11- Assignment: Armenian and Assyrian Refugees


The following is from a letter written by Will Grummett in 1923 and published in the Toronto Globe and Mail newspaper:

During the Great War, I served with the Imperial Army in Mesopotamia, and toward the close of that campaign, during the latter part of 1918 I was sent up into Persia to aid in the rescue of that part of the Armenian people who had taken refuge at Lake Urmia, in Northern Persia. We were told we had 80,000 Armenians to bring down into Mesopotamia where they could be cared for by the British Forces. From records I kept of the refugees passing through my hands I believe 57000 refugees reached the concentration camp at Baqubah. The rest presumably perished on the way. The total distance traveled was 500 miles.
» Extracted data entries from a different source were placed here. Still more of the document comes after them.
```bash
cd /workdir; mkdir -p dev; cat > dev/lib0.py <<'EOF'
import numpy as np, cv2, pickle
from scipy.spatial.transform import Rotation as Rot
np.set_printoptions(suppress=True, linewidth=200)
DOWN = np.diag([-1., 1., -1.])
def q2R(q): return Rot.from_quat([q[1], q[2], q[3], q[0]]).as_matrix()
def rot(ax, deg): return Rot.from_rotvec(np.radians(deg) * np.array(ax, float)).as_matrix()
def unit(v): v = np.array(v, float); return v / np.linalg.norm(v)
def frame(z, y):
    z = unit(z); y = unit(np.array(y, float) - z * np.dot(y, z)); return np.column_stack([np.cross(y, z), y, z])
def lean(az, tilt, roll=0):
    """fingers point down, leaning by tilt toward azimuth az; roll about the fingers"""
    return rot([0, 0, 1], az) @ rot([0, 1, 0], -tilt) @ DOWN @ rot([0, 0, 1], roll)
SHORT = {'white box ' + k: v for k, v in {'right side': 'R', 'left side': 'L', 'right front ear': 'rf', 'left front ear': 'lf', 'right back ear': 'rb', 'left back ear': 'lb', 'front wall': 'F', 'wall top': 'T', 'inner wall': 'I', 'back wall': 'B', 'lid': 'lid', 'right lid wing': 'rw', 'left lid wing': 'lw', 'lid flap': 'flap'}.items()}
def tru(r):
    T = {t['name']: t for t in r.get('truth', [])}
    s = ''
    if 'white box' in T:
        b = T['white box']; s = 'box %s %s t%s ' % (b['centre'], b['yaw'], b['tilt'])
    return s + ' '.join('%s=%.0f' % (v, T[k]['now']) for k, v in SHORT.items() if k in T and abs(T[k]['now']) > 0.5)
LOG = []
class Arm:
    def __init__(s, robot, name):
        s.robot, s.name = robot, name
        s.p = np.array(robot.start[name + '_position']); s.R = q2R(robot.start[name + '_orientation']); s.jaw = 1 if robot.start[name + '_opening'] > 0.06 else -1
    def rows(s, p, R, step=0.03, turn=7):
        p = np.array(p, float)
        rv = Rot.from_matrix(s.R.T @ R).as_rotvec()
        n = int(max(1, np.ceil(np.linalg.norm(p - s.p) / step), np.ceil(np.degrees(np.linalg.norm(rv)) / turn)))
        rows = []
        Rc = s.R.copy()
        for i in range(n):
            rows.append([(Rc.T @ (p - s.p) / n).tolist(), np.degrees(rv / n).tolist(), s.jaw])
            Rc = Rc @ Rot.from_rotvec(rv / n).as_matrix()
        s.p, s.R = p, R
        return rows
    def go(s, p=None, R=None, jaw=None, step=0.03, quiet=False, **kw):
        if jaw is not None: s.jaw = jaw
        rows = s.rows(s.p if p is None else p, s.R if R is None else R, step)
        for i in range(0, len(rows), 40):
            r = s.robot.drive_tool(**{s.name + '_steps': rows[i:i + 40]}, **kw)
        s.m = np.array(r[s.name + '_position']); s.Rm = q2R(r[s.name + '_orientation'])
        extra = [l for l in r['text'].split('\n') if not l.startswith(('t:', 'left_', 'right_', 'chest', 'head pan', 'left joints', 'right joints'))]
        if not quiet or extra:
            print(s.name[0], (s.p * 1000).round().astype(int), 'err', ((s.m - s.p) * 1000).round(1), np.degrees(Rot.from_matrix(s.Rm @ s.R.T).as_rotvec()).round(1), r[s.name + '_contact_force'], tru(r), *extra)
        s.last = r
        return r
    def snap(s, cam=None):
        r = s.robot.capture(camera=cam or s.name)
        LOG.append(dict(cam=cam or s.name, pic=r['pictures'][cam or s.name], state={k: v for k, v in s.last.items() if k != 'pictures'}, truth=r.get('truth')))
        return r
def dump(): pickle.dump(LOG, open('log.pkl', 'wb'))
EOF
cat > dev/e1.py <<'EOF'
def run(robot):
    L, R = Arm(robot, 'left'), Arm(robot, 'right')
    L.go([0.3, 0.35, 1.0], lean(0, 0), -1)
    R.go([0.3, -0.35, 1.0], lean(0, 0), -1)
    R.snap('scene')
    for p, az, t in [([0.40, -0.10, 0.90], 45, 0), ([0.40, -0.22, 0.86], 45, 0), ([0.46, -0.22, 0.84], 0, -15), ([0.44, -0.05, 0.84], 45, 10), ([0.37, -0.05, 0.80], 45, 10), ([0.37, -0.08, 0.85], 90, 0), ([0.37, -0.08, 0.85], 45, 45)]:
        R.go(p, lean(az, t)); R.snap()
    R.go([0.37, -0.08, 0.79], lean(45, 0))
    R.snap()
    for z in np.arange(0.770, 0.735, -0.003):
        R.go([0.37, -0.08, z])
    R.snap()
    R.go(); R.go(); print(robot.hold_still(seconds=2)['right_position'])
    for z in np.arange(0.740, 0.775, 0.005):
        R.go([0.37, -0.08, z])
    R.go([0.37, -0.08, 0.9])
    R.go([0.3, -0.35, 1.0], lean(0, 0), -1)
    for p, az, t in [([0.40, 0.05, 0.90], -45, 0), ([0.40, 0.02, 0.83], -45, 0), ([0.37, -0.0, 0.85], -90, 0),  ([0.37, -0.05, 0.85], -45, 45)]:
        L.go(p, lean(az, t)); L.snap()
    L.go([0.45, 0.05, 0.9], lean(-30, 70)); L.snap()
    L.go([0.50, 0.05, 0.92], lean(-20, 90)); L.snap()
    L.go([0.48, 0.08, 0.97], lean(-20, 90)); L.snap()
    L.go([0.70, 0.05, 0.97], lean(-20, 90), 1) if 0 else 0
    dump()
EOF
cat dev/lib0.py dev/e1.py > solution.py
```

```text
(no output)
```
The death rate per day was very heavy on the 60 miles of route over which I had charge.

W.J. Grummett,  Toronto Globe and Mail, April 30, 1923.

On his return to Mesopotamia from India, Will Grummett went to Khanaqin  to undertake work, “in connection with refugees.”(Regimental Diary of the 2nd Battalion Norfolk Regiment, Sept. 1918)  Those refugees were both Armenian and Assyrian people who had fled the Lake Urmia area in Persia (Iran) for safety in hastily constructed British camps around Hamadan in southern Persia.

Map of Mesopotamia showing relative location of Hamadan in Persia and the Baqubah Refugee Camp, 1918

Following the Russian revolution and the departure of the Russians from the war, Russia’s former Armenian and Assyrian allies were left to fend for themselves against the Turks.  They held on for some time, but lacking numbers and supply they, eventually, retreated.  Unlike a military retreat, however, this exodus included the soldiers and their displaced families.  They retreated to Hamadan covering 250 miles in difficult country.  Once at Hamadan, however, the British Army decided that they could be better cared for closer to British controlled rail lines in Mesopotamia.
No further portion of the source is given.